Dudaklarımız ayrıldığında tüm gözlerin üzerimizde olması nedeniyle yerin dibine girmiş gibi hissediyordum kendimi..
İlk öpüşümü asla on beş - yirmi kişilik bir grubun içerisinde hayal etmezdim. Gerçi ilk değil, sonrakileri de etmezdim. Böyle anların özel , kişilerin kendi arasında kalmasından yana olmuşumdur hep..
Büyüdüğüm ortamdan mı böyle düşünüyordum yoksa utangaçlığımdan mı bilmiyordum ama öyle işte..Kenan da o an utandığımı farkedecek ki, elimden tuttuğu gibi çıkartmıştı beni mekandan.
Hala ne olduğunu, neler yaşandığını idrak etmekte güçlük çekiyordum. Az önce olanlar neydi öyle..
Yaşananlar gerçek miydi? Onunla gerçekten öpüşmüş müydük?Tüm bunların sorgulamasını yaparken arabanın yanına geldiğimizde Kenan yine hiç beklemediğim bir hareket yaparak kapıyı açmış ve ben ön koltuğa oturmuştum.
Kenan arabayı çalıştırdığında Levent seslenmişti arkamızdan ama ne ben tepki verebilmiştim şaşkınlığımdan ne Kenan bir şey söylemişti.
Arabayı çalıştırıp yola çıktığımızda öylece gidiyorduk..

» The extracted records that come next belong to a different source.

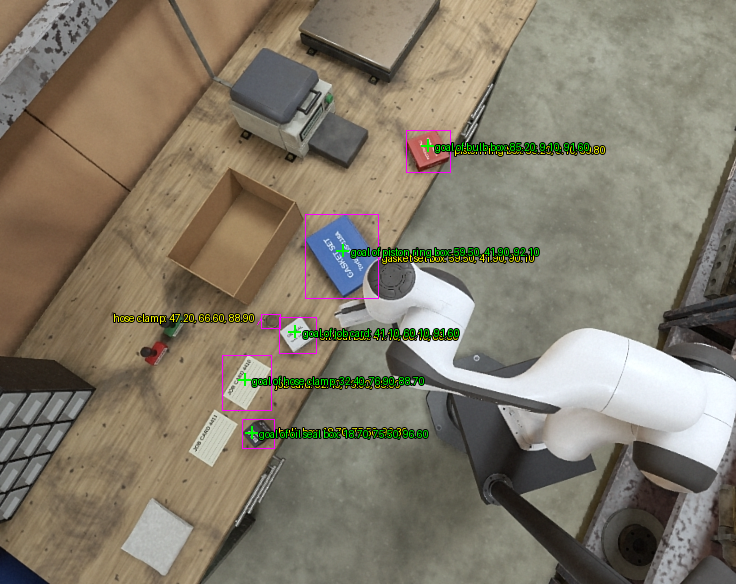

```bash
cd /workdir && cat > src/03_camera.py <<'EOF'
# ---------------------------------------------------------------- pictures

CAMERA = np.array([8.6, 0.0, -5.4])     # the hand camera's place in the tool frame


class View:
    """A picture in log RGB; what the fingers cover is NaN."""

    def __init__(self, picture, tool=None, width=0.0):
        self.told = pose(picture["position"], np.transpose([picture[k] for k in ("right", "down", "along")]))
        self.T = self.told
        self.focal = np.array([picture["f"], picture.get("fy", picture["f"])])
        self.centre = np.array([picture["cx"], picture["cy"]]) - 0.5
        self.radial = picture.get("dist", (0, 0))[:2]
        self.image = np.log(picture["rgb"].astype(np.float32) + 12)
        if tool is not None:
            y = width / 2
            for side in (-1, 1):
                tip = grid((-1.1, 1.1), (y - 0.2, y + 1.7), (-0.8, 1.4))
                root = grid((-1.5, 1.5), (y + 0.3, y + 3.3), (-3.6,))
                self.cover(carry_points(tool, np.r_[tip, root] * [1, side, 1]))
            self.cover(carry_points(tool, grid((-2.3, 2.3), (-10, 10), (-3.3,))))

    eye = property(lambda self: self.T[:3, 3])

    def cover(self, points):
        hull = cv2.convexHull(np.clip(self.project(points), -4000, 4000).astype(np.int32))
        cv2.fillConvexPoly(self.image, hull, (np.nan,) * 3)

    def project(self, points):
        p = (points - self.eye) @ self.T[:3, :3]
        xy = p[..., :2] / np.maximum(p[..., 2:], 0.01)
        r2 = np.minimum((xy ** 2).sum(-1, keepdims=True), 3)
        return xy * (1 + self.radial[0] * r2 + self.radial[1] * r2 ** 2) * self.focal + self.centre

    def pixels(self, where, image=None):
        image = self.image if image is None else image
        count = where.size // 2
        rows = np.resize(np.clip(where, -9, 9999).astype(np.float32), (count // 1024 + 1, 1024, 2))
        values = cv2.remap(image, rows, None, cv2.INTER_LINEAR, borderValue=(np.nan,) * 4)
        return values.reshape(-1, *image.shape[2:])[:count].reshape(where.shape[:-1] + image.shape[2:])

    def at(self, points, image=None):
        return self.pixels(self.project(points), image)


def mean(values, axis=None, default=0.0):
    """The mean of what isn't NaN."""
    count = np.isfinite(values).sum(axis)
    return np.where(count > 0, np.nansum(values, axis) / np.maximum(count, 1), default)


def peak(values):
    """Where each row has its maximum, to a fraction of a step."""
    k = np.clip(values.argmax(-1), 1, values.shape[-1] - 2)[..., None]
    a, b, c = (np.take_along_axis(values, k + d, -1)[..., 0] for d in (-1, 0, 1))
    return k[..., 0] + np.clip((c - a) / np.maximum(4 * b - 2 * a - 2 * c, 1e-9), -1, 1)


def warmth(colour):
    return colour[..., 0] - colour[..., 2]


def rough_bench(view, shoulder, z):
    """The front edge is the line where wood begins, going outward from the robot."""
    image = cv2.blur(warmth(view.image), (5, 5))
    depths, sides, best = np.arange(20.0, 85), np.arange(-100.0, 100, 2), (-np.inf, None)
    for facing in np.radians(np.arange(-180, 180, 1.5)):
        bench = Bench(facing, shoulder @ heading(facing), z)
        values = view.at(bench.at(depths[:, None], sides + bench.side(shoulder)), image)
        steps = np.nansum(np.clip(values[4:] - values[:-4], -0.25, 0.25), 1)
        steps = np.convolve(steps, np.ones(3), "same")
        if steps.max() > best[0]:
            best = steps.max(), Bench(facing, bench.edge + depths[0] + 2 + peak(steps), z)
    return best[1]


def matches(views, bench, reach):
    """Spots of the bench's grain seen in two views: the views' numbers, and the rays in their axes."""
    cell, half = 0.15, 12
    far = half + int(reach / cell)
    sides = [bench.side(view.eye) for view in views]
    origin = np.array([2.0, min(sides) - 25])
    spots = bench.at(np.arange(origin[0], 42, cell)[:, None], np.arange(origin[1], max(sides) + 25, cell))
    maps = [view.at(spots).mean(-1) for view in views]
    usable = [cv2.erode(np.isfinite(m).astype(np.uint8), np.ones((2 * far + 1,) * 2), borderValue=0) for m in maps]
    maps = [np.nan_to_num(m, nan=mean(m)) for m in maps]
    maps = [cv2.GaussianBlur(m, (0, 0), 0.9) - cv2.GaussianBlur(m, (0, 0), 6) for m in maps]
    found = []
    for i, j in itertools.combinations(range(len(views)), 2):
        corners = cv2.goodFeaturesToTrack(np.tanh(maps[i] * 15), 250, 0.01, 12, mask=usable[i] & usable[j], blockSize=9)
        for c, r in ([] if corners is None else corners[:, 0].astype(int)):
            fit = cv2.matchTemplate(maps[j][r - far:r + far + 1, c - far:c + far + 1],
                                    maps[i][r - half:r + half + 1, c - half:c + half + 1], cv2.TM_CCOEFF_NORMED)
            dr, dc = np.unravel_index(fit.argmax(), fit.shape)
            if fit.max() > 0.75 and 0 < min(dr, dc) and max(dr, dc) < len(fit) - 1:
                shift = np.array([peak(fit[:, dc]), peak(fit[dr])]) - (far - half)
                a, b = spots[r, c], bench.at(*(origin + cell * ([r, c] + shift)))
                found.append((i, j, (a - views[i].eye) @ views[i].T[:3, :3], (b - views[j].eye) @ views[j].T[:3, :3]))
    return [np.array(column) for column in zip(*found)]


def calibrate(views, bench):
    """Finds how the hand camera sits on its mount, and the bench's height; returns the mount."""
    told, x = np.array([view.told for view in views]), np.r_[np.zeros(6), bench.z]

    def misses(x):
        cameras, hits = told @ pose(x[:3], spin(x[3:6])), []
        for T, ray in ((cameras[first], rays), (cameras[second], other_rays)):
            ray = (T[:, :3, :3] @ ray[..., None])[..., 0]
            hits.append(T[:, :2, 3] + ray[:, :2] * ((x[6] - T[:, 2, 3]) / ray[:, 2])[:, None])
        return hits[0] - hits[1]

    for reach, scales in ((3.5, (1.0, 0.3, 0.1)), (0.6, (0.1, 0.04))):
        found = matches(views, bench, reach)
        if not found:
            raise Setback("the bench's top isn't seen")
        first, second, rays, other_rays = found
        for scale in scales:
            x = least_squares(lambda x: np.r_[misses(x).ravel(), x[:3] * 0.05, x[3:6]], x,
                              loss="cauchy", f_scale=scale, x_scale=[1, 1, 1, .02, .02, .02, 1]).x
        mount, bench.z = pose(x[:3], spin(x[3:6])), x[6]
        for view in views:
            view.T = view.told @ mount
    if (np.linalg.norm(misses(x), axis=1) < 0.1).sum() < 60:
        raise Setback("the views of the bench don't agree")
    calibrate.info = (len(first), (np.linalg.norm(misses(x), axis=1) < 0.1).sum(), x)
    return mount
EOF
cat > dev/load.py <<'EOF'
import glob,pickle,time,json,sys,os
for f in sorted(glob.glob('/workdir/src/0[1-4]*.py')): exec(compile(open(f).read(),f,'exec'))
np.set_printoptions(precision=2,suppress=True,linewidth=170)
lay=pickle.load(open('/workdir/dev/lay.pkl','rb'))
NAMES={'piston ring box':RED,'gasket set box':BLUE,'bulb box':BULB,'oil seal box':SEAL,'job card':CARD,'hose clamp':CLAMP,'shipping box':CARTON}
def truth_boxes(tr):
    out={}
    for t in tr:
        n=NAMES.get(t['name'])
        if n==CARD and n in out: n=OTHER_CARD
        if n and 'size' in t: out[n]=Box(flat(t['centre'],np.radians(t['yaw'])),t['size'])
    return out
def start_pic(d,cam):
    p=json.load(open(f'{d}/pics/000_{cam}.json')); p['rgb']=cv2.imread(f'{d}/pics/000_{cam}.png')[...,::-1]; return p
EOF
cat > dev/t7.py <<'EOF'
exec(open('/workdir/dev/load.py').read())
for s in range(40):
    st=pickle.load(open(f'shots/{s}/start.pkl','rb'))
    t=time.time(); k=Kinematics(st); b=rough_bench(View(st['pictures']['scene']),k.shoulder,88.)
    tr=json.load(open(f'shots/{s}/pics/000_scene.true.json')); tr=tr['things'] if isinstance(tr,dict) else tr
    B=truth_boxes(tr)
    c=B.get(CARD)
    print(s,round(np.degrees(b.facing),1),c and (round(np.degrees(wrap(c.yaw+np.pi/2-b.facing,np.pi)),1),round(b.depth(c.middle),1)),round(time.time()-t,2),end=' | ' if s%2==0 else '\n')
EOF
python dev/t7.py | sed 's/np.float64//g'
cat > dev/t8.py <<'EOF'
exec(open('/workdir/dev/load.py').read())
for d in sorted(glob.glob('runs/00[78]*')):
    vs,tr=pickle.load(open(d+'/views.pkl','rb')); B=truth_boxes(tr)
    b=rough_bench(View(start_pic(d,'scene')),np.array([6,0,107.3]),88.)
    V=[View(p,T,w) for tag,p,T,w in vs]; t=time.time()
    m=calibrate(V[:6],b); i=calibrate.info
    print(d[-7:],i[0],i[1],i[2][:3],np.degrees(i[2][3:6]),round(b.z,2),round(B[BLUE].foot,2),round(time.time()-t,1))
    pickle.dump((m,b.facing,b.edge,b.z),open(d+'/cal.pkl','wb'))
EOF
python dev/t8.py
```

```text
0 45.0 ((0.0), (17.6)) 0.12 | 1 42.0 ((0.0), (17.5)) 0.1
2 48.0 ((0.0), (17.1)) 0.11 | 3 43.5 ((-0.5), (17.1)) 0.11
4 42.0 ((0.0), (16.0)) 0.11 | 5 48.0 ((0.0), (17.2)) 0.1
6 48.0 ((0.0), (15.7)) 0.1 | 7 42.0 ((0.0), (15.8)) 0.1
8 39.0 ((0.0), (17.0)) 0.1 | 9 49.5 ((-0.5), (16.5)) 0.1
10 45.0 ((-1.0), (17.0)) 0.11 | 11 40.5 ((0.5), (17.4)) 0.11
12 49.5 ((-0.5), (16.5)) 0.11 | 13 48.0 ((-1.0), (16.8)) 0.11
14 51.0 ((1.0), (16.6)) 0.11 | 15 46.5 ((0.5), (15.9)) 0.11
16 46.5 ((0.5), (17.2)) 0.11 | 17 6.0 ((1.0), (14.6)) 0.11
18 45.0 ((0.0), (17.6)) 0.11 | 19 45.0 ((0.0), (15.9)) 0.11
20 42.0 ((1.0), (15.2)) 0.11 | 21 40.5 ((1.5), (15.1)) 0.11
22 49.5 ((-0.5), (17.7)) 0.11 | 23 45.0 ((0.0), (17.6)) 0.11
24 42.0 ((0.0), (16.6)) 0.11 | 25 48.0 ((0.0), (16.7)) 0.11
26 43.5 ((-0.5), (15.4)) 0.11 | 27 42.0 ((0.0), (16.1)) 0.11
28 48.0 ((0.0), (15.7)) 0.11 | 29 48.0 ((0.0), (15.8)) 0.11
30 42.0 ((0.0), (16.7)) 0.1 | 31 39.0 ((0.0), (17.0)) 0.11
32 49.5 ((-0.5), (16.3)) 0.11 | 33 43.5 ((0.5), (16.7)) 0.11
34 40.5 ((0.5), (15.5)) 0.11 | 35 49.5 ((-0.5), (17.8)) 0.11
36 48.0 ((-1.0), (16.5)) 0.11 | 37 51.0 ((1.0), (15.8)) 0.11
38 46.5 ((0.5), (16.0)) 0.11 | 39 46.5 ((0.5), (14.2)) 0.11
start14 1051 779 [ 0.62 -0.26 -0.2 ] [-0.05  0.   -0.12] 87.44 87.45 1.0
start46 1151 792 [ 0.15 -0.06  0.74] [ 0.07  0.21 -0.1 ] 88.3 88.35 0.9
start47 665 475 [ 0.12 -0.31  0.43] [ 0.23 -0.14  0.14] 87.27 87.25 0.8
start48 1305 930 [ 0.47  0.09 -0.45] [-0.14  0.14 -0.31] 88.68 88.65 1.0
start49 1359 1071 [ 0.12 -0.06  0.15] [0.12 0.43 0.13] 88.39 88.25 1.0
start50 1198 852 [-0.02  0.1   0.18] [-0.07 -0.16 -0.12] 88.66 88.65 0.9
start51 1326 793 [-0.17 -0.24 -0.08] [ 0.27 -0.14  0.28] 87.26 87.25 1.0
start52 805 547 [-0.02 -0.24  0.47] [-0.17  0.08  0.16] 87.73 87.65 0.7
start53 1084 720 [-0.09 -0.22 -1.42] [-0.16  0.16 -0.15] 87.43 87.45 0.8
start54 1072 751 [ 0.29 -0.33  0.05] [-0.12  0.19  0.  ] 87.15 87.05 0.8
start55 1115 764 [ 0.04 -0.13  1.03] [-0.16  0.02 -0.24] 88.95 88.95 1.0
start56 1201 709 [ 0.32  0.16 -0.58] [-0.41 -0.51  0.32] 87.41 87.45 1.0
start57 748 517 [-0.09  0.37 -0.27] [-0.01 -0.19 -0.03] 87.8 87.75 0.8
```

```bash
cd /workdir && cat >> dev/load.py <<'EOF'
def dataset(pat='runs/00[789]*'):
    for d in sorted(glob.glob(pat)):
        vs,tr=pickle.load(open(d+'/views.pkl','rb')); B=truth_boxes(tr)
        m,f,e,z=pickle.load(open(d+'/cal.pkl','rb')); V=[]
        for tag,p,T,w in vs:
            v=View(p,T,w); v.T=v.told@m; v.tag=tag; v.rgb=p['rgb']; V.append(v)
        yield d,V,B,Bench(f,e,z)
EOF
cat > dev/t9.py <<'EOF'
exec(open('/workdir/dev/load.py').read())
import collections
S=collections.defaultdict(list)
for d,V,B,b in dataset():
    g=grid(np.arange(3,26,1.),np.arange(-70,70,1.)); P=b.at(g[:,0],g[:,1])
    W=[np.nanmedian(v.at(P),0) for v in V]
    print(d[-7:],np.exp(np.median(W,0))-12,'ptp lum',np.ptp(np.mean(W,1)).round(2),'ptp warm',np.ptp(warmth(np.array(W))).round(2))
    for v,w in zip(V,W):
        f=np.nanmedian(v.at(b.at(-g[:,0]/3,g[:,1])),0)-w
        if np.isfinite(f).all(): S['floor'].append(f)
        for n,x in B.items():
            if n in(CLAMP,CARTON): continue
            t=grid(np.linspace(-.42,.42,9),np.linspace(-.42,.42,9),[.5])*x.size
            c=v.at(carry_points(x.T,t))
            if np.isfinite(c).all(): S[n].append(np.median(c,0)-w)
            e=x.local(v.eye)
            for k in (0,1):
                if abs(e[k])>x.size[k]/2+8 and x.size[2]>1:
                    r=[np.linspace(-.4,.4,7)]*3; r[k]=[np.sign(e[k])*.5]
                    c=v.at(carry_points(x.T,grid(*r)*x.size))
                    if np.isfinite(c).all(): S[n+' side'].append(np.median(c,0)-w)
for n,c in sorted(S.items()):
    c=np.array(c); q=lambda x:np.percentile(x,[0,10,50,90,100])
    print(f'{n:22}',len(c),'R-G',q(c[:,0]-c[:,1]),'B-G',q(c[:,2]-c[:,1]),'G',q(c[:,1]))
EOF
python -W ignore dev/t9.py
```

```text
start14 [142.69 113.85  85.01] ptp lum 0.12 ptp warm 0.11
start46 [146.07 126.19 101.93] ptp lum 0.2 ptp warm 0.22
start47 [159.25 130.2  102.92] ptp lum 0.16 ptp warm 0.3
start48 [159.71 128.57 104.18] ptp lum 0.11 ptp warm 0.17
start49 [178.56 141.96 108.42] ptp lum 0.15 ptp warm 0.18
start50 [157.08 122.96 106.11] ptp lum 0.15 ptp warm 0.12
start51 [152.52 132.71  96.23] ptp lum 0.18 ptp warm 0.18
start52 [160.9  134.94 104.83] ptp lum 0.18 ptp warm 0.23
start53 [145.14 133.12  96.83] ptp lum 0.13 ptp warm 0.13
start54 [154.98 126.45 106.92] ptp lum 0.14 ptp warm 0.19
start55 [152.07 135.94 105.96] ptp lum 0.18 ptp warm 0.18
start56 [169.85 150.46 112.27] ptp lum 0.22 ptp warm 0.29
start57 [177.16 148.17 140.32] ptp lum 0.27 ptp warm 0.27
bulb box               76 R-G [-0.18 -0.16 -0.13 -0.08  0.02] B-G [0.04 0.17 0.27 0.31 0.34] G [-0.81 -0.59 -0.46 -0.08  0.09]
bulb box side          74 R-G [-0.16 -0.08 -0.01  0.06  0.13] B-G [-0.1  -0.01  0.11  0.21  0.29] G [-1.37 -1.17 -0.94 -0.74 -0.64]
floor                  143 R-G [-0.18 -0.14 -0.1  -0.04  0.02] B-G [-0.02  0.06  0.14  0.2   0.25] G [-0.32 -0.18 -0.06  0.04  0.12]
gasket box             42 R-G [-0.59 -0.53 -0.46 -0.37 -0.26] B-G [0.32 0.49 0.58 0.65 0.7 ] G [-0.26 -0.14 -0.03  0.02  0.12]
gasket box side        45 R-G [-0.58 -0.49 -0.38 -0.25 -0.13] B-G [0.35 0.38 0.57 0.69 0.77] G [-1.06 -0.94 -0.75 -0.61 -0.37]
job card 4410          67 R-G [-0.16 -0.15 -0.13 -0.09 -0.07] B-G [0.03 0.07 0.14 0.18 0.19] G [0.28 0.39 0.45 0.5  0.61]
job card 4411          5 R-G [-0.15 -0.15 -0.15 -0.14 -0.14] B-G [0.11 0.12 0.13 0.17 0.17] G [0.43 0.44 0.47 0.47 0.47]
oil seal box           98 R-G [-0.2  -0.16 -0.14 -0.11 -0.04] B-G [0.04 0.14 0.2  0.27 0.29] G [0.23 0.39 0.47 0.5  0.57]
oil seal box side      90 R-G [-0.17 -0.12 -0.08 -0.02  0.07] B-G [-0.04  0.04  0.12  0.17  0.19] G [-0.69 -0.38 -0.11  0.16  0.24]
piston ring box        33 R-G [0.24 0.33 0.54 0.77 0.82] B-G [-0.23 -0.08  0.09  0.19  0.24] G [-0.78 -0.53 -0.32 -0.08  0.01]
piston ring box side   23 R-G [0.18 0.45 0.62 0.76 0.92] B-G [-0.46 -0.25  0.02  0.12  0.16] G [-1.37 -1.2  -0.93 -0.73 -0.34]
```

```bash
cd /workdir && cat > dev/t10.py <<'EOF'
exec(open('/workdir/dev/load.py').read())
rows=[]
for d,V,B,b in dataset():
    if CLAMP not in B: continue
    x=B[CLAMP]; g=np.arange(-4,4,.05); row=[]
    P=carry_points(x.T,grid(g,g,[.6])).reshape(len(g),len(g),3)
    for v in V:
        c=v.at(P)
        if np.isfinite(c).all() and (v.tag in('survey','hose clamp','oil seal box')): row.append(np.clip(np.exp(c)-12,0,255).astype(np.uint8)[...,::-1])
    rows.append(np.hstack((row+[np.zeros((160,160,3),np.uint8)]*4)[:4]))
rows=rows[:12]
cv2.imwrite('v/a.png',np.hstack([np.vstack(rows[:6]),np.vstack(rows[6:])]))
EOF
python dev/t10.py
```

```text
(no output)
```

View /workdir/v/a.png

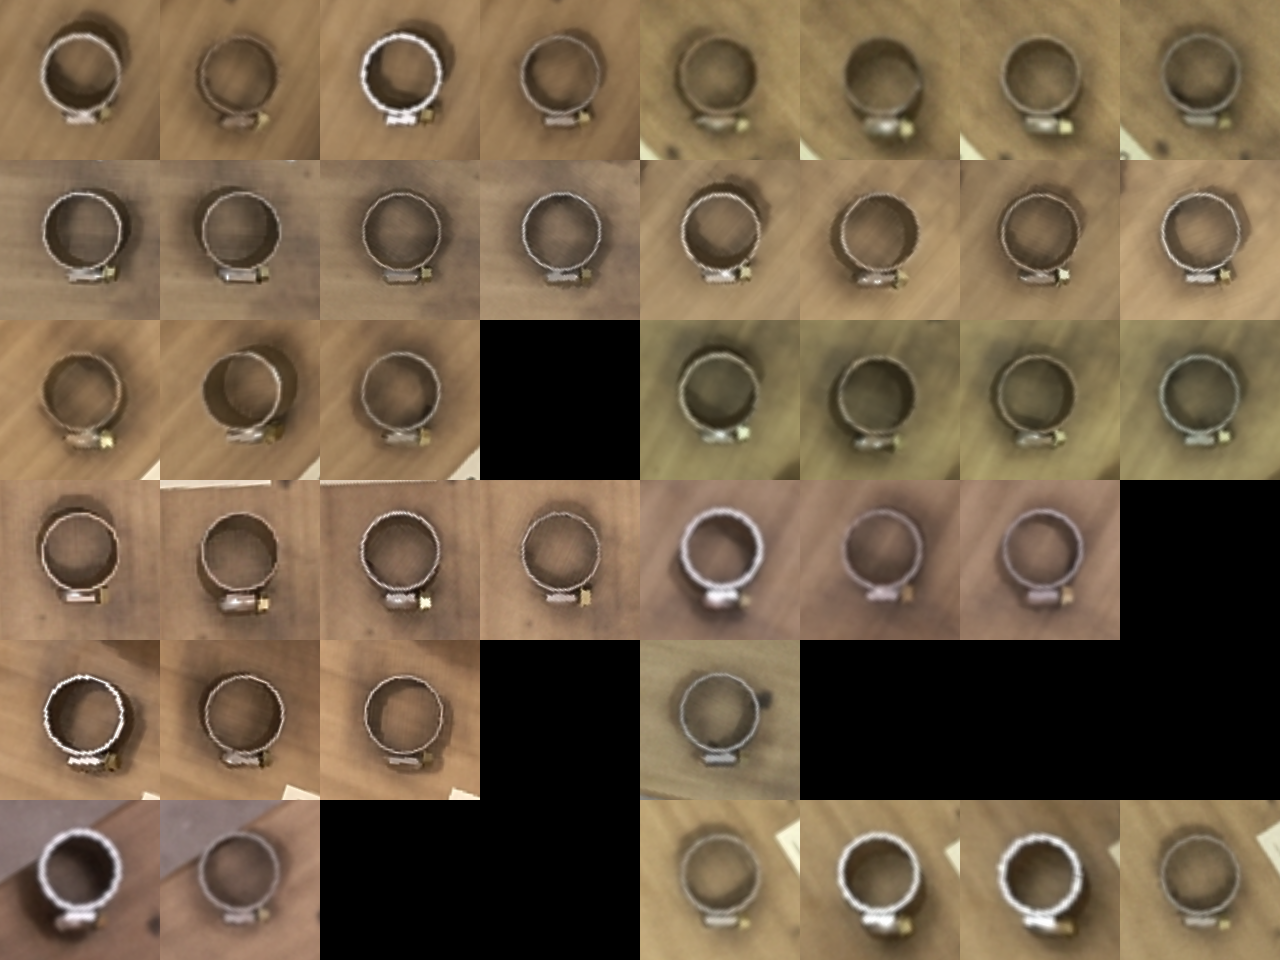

Bir sürü gittikten sonra Kenan arabayı bir göl kıyısında durdurmuş ve yine kapımı açtığında inmiştim bir şey demeden.Arabanın kaputunun oraya yaslanarak sakince gökyüzünü seyrediyorduk. Hala bir şeyler söylememiştik..bu kadar sessizlik fazlaydı..
Evet bir şeyler yaşanmıştı ama artık normale dönmemiz gerekti. Zaten ben de ilk ana göre daha bir kendime gelmiş durumdaydım."İyi misin?"
Diye sorduğumda gözlerini gök yüzünden ayırıp gözlerime baktı.
"Benim değil, senin iyi olman önemli."
"Ben iyiyim beni merak etme.
Sadece anlam veremedim..neden böyle bir şey istedi , nasıl bu kadar iler gidebildi.""Onun amacı hep oydu..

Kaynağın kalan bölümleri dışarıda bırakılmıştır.